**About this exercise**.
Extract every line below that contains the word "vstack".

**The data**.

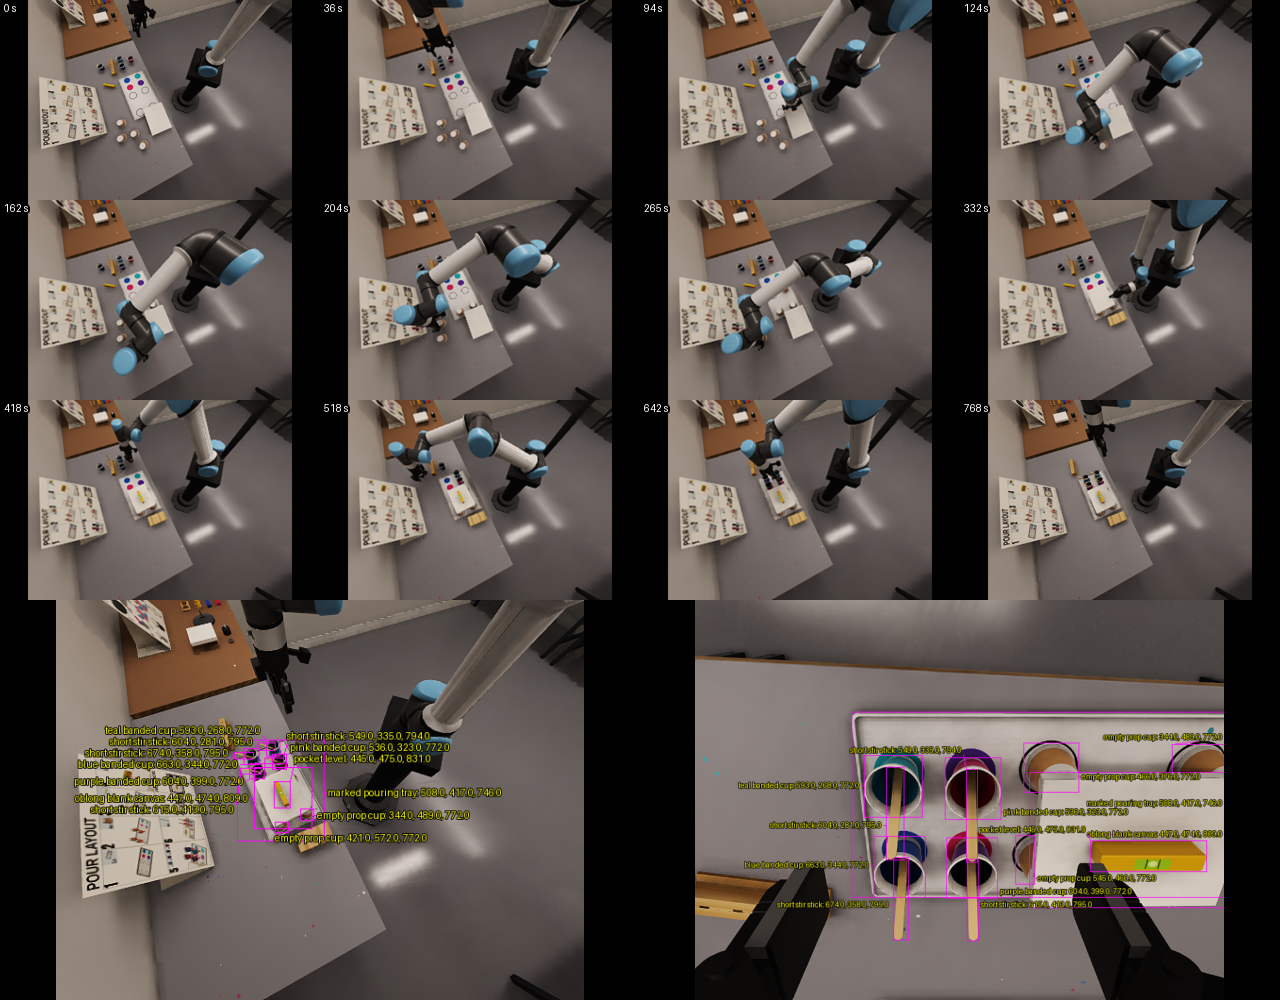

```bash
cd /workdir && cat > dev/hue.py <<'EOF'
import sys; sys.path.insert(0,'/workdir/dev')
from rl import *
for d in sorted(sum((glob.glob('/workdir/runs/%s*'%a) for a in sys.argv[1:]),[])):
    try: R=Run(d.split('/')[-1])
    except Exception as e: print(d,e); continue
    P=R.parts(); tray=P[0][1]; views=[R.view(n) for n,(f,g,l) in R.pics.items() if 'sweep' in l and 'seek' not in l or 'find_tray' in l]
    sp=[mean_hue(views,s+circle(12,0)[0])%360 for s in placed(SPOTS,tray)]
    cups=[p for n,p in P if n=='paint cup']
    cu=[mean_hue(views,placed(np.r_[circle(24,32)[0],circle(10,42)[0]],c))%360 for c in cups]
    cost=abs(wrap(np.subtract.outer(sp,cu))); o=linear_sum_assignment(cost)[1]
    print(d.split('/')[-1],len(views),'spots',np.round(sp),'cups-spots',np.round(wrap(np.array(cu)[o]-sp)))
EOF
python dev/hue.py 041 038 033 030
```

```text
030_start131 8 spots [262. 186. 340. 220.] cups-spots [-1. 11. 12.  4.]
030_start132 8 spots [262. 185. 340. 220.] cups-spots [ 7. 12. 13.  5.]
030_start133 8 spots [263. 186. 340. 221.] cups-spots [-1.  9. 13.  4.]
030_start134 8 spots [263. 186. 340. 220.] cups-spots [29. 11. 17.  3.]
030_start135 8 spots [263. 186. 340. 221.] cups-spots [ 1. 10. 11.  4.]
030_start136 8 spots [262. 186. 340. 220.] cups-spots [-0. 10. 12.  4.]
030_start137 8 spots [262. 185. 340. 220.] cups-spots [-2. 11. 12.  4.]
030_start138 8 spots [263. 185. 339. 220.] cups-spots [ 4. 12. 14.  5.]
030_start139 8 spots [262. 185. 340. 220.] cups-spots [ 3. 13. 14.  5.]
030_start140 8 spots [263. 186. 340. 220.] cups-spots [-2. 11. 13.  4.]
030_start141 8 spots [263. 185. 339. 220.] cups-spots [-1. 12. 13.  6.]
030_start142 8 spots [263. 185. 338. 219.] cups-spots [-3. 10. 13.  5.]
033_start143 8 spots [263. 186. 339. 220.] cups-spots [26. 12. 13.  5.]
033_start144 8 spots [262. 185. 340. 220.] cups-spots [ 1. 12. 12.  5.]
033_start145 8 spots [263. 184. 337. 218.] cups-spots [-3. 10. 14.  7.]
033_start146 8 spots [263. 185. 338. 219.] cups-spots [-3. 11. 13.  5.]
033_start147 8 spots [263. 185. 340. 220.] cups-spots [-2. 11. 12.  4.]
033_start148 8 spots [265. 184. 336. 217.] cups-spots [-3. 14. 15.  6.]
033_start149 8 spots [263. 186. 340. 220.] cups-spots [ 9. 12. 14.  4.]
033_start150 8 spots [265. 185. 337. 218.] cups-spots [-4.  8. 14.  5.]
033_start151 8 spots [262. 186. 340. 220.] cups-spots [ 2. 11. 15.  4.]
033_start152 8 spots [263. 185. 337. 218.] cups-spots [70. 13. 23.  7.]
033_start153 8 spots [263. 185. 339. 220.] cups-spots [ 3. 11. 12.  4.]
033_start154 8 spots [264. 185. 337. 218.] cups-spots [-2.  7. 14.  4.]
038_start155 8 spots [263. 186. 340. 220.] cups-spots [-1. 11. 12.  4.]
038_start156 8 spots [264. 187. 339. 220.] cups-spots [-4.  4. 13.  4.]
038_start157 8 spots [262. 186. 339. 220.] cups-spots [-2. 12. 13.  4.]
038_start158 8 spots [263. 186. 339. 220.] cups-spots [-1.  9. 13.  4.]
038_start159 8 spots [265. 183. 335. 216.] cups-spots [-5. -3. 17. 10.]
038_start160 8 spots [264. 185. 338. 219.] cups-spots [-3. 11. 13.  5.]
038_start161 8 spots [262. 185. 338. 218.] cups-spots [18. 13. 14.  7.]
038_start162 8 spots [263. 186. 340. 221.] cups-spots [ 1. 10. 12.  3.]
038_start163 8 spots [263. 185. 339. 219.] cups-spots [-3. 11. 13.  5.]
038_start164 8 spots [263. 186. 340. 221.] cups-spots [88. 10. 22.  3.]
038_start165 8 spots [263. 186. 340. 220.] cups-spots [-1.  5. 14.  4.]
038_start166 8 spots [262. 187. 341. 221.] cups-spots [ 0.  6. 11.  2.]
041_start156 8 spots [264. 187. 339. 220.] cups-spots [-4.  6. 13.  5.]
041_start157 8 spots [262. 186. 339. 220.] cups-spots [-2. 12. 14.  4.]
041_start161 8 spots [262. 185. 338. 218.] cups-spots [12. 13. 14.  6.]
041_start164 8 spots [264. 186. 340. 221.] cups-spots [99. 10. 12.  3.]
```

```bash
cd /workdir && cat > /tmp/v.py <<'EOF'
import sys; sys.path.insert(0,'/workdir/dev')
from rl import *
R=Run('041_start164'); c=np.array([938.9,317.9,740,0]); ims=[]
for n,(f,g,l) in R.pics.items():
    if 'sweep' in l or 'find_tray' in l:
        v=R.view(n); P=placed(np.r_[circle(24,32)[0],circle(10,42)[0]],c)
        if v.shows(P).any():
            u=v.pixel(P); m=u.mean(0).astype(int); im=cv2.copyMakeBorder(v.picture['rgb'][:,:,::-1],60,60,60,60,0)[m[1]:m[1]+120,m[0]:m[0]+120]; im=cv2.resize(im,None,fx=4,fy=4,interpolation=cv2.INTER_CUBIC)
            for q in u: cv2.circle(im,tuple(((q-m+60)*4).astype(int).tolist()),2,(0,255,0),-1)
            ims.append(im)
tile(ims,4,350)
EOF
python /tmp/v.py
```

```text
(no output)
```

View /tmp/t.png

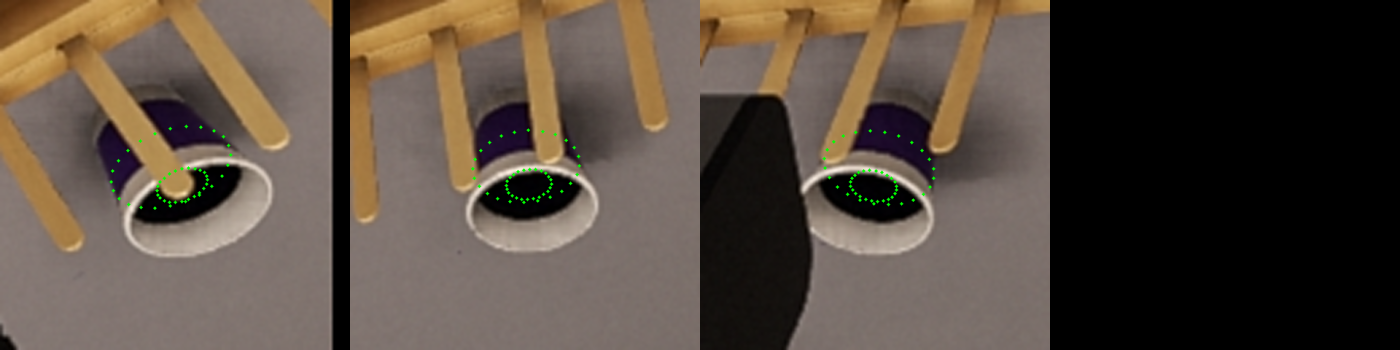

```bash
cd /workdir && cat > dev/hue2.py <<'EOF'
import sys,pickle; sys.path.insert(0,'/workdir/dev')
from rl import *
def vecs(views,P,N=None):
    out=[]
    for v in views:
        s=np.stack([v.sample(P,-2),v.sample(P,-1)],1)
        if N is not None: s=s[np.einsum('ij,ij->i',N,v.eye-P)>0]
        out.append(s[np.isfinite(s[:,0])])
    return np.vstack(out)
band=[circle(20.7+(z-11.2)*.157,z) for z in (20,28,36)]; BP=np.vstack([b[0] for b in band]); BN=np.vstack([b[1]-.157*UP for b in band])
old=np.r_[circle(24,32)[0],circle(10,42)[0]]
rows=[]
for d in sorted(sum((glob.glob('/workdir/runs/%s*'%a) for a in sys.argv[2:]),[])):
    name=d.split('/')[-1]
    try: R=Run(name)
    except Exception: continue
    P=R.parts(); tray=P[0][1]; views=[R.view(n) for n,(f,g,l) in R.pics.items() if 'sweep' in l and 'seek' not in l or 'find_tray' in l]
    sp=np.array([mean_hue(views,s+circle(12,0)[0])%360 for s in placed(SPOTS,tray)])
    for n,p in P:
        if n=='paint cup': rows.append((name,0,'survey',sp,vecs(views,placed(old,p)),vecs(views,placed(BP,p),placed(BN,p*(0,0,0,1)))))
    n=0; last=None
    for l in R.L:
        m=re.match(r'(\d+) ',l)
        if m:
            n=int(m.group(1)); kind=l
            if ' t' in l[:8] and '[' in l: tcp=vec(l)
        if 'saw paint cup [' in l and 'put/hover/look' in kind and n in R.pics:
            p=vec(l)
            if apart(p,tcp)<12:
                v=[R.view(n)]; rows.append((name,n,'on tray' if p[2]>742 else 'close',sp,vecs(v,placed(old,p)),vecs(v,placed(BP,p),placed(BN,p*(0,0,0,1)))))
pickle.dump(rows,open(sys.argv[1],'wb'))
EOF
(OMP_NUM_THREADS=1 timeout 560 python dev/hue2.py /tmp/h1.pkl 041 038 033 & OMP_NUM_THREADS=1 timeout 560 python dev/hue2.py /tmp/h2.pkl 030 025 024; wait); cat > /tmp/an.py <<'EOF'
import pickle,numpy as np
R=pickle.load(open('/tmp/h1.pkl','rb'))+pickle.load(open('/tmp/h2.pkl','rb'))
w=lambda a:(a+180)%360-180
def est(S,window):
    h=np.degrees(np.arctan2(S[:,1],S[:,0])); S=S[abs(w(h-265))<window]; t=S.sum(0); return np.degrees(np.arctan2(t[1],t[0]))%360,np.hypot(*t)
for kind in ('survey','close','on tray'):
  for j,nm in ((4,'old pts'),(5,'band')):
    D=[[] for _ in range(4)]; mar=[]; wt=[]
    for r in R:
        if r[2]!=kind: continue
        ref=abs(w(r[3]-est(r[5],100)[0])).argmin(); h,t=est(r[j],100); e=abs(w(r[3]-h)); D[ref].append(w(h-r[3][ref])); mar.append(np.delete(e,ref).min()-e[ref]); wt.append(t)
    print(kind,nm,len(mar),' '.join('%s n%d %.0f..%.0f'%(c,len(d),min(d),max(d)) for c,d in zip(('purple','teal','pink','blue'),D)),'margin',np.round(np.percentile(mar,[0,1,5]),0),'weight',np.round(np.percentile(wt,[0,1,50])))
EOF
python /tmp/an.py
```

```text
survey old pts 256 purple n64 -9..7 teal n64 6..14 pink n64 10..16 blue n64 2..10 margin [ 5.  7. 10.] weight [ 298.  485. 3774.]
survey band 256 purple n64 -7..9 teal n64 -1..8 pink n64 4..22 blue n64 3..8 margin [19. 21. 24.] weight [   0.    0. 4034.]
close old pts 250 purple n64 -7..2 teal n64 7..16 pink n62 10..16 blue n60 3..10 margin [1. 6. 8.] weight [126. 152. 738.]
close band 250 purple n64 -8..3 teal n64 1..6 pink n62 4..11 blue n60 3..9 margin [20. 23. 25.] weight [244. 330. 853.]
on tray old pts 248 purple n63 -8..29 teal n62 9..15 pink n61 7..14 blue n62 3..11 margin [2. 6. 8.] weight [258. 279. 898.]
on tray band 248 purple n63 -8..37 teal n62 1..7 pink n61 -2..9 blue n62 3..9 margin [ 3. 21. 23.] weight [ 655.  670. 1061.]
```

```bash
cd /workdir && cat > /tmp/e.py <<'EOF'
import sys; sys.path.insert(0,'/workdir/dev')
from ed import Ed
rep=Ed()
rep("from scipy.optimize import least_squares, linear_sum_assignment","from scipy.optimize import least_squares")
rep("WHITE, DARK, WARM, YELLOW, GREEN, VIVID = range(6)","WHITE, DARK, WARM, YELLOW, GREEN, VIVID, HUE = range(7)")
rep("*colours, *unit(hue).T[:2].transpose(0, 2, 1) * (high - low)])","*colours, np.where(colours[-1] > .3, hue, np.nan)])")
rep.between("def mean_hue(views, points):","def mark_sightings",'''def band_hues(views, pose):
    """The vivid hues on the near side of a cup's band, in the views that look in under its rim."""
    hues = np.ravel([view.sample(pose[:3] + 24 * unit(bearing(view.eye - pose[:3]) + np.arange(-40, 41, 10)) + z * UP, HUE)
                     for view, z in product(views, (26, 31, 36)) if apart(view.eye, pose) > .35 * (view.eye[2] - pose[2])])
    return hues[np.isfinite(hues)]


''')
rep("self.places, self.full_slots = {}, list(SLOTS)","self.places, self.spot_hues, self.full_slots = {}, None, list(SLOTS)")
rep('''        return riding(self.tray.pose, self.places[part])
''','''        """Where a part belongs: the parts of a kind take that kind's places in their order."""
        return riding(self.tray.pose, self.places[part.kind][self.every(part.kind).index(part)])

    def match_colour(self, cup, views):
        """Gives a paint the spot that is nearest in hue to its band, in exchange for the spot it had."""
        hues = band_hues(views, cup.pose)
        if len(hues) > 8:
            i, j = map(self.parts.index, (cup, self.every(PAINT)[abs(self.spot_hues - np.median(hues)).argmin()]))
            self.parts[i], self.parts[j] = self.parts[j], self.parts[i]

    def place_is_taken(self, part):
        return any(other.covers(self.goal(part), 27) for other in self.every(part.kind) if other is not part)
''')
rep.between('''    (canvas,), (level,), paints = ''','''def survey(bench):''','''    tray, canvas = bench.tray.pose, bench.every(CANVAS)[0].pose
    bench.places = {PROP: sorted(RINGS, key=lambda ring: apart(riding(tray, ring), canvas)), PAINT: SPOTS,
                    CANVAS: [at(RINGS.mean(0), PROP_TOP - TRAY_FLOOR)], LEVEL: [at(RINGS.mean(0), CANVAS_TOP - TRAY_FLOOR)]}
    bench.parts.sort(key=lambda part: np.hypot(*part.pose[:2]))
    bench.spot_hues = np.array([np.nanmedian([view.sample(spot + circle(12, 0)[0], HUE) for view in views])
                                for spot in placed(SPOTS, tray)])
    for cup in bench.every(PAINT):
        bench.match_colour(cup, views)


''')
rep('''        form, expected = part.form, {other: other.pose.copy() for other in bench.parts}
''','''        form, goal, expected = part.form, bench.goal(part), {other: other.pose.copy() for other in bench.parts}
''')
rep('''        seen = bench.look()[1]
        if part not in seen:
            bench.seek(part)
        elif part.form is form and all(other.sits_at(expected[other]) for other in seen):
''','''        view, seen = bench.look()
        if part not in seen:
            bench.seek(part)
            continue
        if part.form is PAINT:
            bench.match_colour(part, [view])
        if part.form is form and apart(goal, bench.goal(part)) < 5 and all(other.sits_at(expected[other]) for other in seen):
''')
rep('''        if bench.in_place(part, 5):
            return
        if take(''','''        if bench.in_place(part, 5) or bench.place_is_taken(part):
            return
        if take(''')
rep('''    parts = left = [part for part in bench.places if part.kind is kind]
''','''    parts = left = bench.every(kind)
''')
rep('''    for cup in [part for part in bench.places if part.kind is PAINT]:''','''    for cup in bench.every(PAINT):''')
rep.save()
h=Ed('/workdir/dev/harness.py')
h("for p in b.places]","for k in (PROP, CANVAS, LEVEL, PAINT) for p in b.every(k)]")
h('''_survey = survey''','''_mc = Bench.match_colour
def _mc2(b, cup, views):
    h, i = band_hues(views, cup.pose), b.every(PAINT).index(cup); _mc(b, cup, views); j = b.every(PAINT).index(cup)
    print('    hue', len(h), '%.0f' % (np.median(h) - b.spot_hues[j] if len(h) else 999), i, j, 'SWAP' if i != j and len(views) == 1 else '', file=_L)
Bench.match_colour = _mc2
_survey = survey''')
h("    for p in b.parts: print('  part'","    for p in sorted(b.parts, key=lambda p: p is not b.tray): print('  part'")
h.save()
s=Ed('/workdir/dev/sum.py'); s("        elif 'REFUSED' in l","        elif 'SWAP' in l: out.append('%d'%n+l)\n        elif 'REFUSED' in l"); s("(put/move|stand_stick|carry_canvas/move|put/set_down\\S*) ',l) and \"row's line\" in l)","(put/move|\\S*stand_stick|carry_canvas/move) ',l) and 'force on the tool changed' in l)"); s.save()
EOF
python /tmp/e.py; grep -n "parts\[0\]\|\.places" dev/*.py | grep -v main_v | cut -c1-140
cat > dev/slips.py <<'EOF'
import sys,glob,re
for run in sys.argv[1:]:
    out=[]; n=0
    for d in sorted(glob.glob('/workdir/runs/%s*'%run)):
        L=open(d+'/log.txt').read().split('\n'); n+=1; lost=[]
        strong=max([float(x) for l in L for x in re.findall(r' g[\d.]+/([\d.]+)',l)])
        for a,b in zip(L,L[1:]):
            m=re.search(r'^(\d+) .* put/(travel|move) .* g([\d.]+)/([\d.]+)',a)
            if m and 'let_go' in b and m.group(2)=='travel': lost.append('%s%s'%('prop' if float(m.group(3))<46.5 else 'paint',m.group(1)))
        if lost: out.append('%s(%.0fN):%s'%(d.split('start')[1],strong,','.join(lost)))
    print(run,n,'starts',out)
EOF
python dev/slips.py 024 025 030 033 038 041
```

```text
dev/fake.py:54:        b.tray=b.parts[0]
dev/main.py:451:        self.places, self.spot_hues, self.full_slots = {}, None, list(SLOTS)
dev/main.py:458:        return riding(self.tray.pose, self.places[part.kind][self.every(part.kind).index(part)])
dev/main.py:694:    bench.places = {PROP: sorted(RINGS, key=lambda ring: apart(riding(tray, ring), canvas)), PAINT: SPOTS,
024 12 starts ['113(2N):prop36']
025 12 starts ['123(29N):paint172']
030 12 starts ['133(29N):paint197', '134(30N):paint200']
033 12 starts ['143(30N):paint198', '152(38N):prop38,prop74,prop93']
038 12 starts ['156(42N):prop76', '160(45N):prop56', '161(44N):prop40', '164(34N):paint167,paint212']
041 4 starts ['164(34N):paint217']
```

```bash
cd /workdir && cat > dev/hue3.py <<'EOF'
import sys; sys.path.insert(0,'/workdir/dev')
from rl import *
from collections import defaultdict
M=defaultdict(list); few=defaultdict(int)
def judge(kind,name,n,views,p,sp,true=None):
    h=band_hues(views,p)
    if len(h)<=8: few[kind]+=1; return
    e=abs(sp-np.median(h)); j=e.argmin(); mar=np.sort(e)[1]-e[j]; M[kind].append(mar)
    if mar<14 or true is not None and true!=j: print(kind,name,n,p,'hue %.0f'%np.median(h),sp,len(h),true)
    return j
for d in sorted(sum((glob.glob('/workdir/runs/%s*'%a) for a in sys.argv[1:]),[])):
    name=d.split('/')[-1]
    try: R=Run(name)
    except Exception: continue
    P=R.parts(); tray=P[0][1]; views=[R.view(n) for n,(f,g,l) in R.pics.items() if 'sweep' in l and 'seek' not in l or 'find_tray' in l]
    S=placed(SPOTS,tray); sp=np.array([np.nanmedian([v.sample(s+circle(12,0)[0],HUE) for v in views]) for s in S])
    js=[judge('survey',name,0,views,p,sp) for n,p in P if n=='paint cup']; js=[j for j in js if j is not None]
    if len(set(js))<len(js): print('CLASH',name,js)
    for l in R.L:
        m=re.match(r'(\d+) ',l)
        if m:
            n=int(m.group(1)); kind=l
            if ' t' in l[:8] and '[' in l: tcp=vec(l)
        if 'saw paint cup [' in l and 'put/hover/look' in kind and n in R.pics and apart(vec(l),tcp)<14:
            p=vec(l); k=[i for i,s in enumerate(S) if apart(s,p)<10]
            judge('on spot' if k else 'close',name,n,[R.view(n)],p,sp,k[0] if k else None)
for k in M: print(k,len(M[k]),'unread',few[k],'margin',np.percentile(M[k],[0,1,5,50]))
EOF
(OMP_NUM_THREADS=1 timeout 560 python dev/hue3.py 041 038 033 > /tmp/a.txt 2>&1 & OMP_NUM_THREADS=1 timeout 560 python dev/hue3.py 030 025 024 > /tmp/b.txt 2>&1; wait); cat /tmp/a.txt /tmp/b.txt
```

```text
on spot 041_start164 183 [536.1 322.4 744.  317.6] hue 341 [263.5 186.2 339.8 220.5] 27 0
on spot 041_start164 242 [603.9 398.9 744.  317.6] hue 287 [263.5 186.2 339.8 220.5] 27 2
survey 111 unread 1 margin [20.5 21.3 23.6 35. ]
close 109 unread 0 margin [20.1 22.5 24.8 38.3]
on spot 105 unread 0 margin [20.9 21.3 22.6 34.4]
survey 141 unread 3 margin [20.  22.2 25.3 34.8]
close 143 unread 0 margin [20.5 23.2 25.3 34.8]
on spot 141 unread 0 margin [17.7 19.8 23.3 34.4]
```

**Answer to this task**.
    return np.vstack(out)
band=[circle(20.7+(z-11.2)*.157,z) for z in (20,28,36)]; BP=np.vstack([b[0] for b in band]); BN=np.vstack([b[1]-.157*UP for b in band])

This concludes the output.